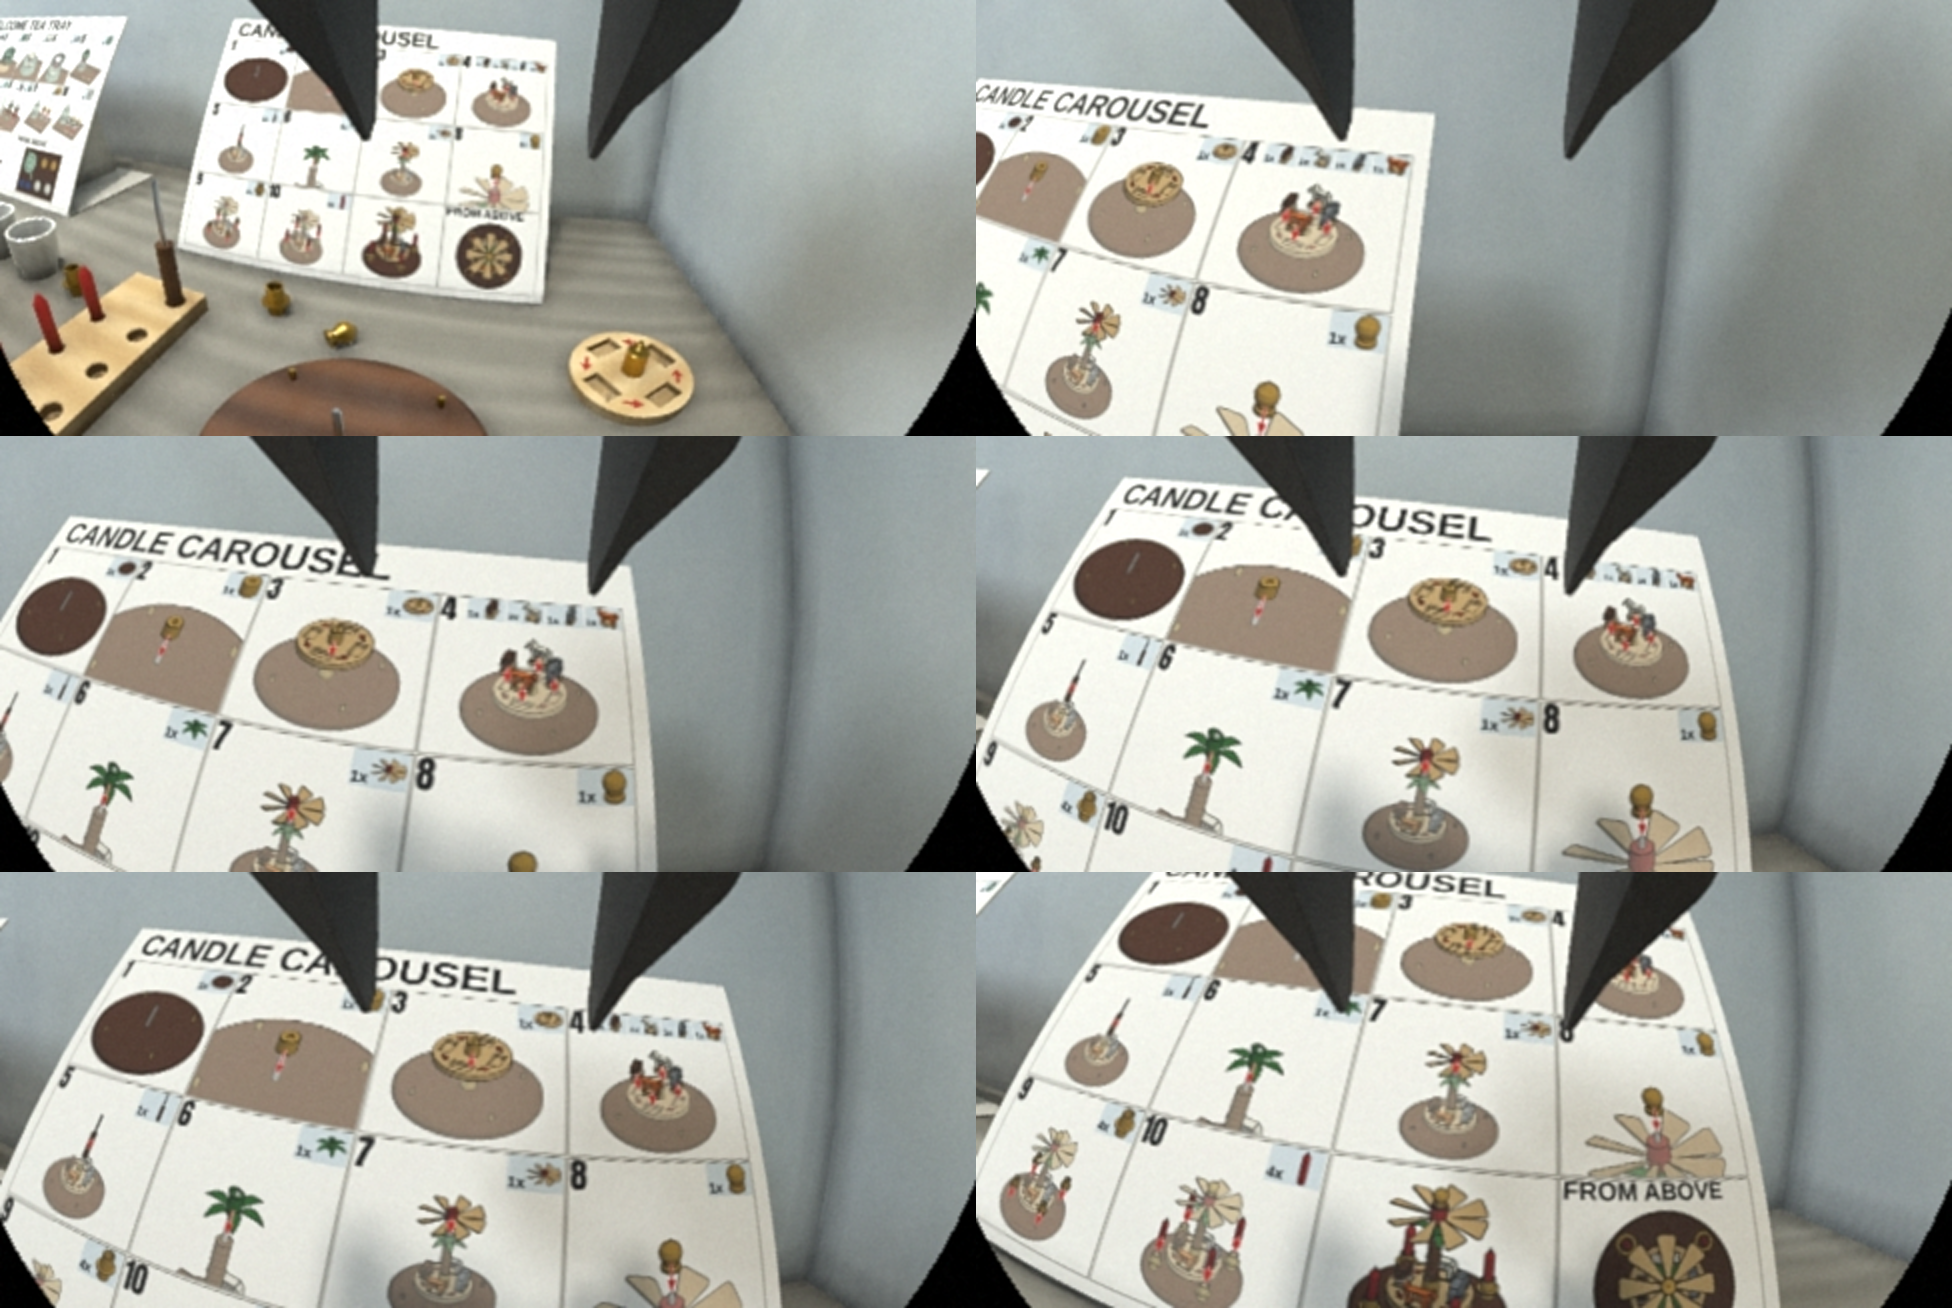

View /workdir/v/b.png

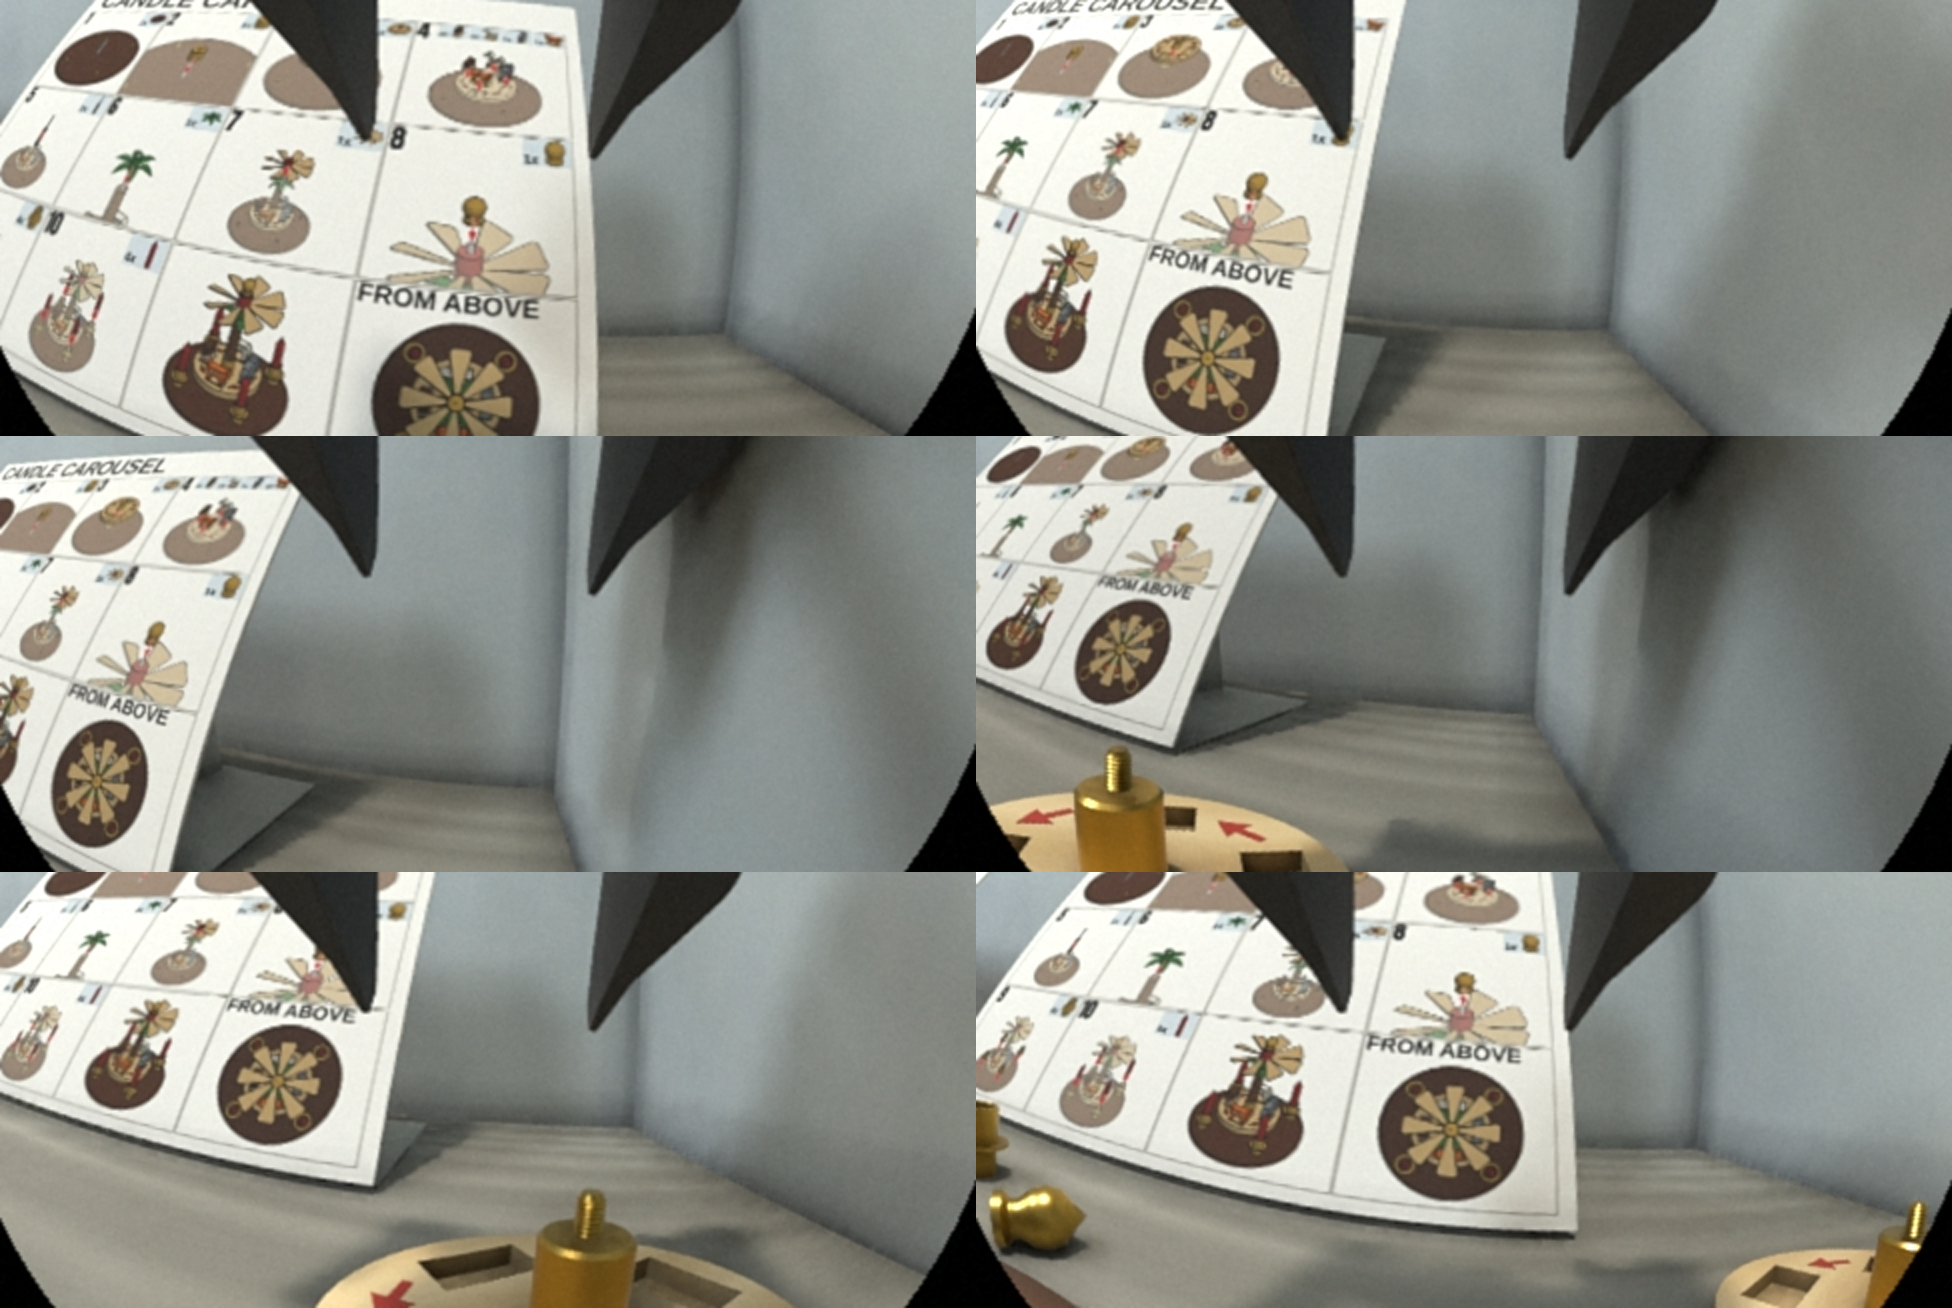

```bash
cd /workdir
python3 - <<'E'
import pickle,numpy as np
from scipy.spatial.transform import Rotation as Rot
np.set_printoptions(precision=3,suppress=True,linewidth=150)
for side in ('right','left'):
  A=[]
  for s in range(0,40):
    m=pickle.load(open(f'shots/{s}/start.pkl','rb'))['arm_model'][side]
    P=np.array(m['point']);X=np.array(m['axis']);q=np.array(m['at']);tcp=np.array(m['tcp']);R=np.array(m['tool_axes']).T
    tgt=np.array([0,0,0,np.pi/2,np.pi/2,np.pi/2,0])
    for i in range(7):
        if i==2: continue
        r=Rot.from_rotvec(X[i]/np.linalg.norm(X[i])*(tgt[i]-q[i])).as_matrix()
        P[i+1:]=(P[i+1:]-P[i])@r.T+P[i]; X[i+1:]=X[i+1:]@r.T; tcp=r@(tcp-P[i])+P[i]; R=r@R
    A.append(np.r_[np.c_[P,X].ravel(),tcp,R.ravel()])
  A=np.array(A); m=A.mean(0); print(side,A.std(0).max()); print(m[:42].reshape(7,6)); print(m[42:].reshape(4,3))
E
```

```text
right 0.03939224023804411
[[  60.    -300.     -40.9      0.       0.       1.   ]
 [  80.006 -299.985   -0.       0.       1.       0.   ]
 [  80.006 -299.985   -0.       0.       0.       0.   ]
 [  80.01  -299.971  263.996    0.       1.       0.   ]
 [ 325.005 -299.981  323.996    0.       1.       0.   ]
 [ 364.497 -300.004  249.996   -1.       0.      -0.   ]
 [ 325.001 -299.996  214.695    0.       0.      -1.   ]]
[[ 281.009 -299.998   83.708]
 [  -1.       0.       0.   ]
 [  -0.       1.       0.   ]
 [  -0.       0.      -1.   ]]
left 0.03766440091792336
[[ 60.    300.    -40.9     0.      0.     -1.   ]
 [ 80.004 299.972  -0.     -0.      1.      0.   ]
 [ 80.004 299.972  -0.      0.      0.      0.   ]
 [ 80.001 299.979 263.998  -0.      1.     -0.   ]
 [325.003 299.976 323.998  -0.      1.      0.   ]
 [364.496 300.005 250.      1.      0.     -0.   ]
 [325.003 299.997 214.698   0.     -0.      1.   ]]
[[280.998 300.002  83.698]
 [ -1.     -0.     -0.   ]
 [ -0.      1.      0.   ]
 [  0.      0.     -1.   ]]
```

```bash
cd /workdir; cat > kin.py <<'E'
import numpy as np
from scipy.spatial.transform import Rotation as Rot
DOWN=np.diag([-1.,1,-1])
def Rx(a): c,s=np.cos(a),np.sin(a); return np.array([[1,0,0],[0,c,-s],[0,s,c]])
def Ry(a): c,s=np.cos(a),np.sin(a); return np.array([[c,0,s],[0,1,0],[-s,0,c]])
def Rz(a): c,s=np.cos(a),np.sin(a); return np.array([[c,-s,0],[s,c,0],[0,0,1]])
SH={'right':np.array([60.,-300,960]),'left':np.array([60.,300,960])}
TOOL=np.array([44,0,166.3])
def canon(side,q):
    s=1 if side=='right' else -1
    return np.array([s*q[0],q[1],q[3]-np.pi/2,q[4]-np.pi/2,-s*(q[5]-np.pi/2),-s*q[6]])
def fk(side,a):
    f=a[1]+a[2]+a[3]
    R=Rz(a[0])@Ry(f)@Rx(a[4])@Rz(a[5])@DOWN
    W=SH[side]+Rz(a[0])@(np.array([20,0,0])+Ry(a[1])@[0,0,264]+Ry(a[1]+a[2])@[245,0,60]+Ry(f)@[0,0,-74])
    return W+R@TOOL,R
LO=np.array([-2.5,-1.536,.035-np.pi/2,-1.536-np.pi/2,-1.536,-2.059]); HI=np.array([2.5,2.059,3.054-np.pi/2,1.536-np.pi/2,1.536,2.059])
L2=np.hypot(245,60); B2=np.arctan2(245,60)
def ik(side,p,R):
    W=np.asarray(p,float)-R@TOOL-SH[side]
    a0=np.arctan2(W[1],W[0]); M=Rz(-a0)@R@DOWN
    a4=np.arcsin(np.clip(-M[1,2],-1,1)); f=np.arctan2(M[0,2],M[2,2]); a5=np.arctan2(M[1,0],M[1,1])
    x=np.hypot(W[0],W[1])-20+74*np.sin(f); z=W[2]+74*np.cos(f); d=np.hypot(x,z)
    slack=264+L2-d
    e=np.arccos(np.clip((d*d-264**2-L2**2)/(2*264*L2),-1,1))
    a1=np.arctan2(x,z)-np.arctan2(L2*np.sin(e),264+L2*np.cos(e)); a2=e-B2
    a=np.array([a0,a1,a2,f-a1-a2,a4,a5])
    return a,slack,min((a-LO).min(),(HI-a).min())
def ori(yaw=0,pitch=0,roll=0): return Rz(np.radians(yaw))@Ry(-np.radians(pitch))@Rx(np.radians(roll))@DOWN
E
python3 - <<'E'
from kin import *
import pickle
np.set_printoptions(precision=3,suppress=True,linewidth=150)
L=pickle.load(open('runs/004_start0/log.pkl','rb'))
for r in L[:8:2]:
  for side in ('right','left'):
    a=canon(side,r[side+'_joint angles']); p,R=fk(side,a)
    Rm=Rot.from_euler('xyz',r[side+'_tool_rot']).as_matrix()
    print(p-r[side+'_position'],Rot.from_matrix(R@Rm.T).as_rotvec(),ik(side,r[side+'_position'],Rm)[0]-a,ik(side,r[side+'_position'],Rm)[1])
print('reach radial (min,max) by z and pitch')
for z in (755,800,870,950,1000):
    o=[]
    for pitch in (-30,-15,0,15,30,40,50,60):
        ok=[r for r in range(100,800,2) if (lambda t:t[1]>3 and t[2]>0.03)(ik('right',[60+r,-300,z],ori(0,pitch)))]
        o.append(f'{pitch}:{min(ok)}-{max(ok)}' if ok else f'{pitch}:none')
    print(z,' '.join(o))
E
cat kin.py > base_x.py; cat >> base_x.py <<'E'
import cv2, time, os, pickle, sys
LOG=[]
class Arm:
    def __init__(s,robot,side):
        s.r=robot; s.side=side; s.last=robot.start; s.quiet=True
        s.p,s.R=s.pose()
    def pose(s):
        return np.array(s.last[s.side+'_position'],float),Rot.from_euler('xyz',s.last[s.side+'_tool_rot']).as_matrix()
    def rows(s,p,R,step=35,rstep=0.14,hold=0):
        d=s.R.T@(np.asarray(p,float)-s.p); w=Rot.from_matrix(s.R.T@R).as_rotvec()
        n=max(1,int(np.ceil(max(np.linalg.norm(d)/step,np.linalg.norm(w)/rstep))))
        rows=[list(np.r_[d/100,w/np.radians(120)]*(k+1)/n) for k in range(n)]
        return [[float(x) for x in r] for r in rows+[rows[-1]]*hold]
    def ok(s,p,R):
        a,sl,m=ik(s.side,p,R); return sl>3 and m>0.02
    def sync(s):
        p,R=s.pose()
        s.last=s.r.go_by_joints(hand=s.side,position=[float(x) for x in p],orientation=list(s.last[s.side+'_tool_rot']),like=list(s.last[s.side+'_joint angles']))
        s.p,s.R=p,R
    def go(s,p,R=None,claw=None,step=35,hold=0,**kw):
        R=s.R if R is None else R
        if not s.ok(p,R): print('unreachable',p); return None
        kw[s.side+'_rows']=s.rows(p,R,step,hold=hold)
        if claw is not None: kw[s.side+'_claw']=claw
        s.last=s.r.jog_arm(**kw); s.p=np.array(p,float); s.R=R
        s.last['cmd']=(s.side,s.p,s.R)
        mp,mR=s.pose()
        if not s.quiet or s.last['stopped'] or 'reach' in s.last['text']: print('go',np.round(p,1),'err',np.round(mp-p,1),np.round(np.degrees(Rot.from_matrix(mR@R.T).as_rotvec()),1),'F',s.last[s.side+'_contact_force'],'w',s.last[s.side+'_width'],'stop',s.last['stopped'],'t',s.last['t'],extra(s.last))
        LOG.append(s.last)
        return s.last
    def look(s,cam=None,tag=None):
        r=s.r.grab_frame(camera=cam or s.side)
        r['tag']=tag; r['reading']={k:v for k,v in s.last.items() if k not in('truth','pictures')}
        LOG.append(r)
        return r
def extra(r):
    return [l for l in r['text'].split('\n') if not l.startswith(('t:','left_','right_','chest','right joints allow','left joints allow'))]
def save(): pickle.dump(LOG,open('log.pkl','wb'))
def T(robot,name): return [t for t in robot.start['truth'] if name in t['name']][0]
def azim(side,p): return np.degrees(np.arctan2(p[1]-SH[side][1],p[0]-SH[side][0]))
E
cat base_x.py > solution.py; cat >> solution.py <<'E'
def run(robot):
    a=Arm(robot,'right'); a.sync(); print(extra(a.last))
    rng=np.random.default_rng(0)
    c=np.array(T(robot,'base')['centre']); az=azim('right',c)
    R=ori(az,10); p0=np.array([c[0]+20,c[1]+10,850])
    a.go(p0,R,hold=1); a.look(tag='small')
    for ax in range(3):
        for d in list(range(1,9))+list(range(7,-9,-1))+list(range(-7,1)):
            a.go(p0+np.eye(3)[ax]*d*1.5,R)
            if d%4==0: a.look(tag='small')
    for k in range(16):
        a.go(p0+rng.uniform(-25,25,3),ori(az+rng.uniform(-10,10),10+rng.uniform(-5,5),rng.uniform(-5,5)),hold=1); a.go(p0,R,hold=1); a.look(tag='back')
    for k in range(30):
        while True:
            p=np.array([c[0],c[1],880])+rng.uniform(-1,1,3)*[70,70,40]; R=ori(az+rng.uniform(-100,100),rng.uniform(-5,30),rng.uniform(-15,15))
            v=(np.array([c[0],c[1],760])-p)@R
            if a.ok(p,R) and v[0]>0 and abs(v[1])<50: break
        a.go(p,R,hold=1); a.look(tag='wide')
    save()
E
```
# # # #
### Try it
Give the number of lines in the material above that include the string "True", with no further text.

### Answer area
4